C is a scalar cost factor and \(\sum _{i=1}^{N}\xi _{i}\) measures the total classification error. Essentially, the classifier identifies boundaries between classes of instruments. We train pairwise classifiers for every pair of instruments, and use the winner as the selected class across all pairwise comparisons. In the current work, the training and testing data are extracted from one of three possible sets: (1) matched setting: both training and testing data are from the same database (either RWC or solo recordings parsed in a specific manner); (2) cross-domain setting relative to RWC: the training data for the classifier is defined from RWC notes while the testing data is extracted from a parsing of the solo recordings; (3) cross-domain setting relative to solo: the training data is compiled from a parsing of the solo recordings while the testing is performed on the RWC notes. In the matched setting, we use different data subsets for training and testing. In all cases, we perform a grid search to tune the optimal choice of classifier and kernel parameters, and use a ten-fold cross-validation to evaluate the performance of the system. Accuracy is defined as the sum of correctly classified examples from all instruments divided by total number of examples from all instruments. Examples refer to solo notes, windows or isolated notes, depending on the specific experiment.

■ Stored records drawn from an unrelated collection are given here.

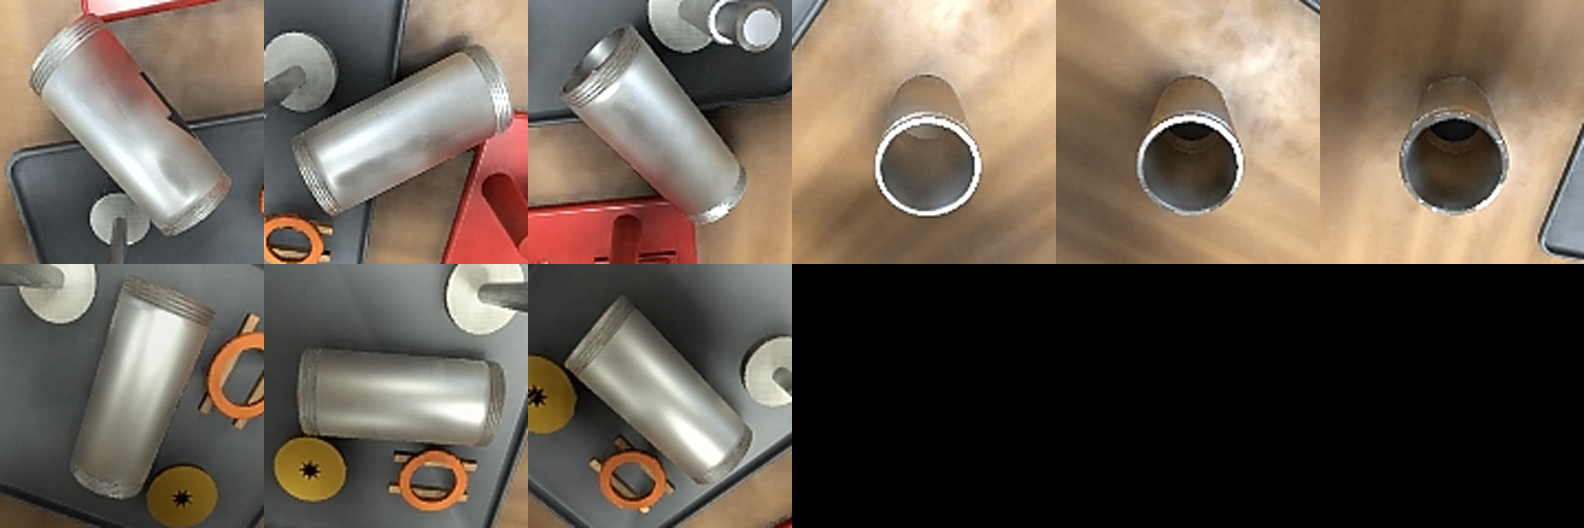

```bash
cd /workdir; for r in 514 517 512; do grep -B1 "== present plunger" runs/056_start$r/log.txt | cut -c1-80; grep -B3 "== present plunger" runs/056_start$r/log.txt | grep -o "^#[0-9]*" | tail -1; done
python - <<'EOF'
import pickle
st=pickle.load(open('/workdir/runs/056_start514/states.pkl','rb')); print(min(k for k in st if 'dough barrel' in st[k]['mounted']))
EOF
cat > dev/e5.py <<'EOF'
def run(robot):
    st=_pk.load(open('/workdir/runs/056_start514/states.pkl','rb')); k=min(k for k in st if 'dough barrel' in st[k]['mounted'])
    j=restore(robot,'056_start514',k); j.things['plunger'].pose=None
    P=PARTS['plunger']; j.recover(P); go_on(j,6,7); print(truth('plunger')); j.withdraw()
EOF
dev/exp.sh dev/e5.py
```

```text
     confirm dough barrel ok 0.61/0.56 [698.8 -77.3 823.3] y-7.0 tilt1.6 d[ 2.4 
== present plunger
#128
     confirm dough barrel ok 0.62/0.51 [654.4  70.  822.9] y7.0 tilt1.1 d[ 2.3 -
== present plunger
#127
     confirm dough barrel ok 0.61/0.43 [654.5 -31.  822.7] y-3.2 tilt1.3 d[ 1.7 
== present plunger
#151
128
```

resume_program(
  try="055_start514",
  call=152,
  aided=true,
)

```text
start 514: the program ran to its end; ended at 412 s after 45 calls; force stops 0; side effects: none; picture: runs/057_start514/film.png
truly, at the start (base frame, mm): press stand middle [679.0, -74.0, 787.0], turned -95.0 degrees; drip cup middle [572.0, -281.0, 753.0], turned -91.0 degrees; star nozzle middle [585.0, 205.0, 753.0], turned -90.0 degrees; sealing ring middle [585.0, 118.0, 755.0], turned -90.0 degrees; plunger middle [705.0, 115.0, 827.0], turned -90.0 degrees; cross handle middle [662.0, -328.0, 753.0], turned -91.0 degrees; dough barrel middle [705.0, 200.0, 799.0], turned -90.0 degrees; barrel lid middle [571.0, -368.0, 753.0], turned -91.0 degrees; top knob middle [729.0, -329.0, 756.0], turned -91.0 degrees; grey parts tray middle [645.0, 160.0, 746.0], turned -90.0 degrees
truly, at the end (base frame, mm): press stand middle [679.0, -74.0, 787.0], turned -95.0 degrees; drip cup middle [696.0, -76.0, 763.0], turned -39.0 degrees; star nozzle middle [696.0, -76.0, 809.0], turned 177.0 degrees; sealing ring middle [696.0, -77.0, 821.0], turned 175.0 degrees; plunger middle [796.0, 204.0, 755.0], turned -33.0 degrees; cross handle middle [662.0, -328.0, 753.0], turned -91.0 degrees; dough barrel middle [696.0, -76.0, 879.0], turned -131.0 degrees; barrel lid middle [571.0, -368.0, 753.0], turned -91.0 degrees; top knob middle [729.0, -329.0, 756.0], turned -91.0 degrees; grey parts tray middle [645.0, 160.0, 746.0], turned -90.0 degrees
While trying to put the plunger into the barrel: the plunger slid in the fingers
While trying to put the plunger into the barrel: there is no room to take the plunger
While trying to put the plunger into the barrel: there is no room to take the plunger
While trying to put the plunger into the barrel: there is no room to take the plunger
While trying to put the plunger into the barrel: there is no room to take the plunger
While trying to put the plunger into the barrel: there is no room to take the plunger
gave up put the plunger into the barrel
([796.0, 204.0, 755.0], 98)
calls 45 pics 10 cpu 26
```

All instruments were given equal weight in this computation.

3 Evaluation

3.1 Uniform windowing of solo recordings

In order to determine the optimal choice of uniform window length τ w for parsing the solo recordings, we performed three sets of recognition experiments based on a matched setting (train on solo, test on solo) and cross-domain setting (train on solo, test on RWC or train on RWC, test on solo). The RWC notes are analyzed one note at a time (averaged over the entire duration of the note), while the solo recordings are parsed into segments of length τ w then analyzed through the receptive field model. Figure 3 shows the tradeoff between short and long-term spans of the analysis window τ w , as a function of accuracy of our recognition model. The best performance is achieved in a matched context where training and testing is done on a uniform set of segmented solo windows. In this case, the classifier quickly saturates as τ w grows from as low as 250 msec to few seconds and seems to depend very little of the value of τ w . In contrast, training and testing with a mismatched dataset is greatly affected by the window duration. Training on RWC notes and testing on solo segments quickly improves for short segments and hovers between 70–80 % accuracy with a monotonic increase. In the opposite setting, training on solo segments with very short windows (e.g., 250 msec) or too long windows seems to greatly affect the performance. Shorter segments likely capture too much variability in the instrument’s time profile hence producing inconsistencies in the features learnt from each class, for instance confounding the transient and steady-state nature of the signal. Longer windows excessively average the temporal profile of each instrument making it harder to distinguish from instruments with comparable spectral profiles. A balance between short-term and long-term averaging appears to peak around 2 s. In the current study, we choose τ w =2 s as our optimal choice for all future experiments. Clearly, this choice can be optimized for different applications, and is likely affected by the diversity in the solo database used. It may also be slightly biased by the comparison with the RWC database, whose notes are on average 2.7 s in duration, though they varied between 0.1–18 s.
Fig. 3

Recognition accuracy using uniform windowing of solo performances. Accuracy for uniform windowing experiments in matched and cross-domain train/test settings of continuous solo phrases as a function of window size τ w

3.2 Harmonicity parsing of solo recordings

In order to test the use of harmonicity-based parsing of solo recordings, we ran a recognition experiment in a cross-domain setting (train on RWC, test on solo). We empirically test for the optimal choice of minimum note duration as derived by the harmonicity parsing. Only notes extracted with duration at least τ n are analyzed. Figure 4 shows the classifier-accuracy improvement as a function of minimum note duration. This accuracy peaks around 750 msec before it starts dropping again. The optimal choice of 750 msec is not necessarily reflective of a fundamental tempo or window size in the data. Rather, it is constrained by the total amount of data we have available for our solo recordings database. Constraining the note to be of a certain duration limits the number of notes we have available in the database. Based on the performance of the note extraction shown in Fig. 4, we choose 750 ms as the value of τ n for all future experiments. Overall, the harmonicity-parsing algorithm suggests that our selection of solo CDs include an average of 7569 notes per instrument with mean duration of 0.44 s and median of 0.26 s per note (ranging from 0.1 to 4.85 s).
Fig. 4

Harmonicity-based note extraction accuracy. The plot depicts the accuracy of the classifier on isolated notes extracted using a harmonicity-method, as a function of minimum note duration τ n . This method is contrasted with an onset-based method (the rectified complex domain, by Dixon [31]) for note extraction from musical phrases

We also contrast the harmonicity-based method with other note extraction techniques from the literature based on onset-detection. Figure 4 overlays the performance of the same support vector classifier optimized for notes extracted based on onset-detection following the Rectified Complex Domain approach proposed by Dixon [31]. As is evident from the classification results, the pitch-harmonicity measure allows for more accurate identification of musical instruments for all values of τ n , irrespective of pruning based on acceptable note size.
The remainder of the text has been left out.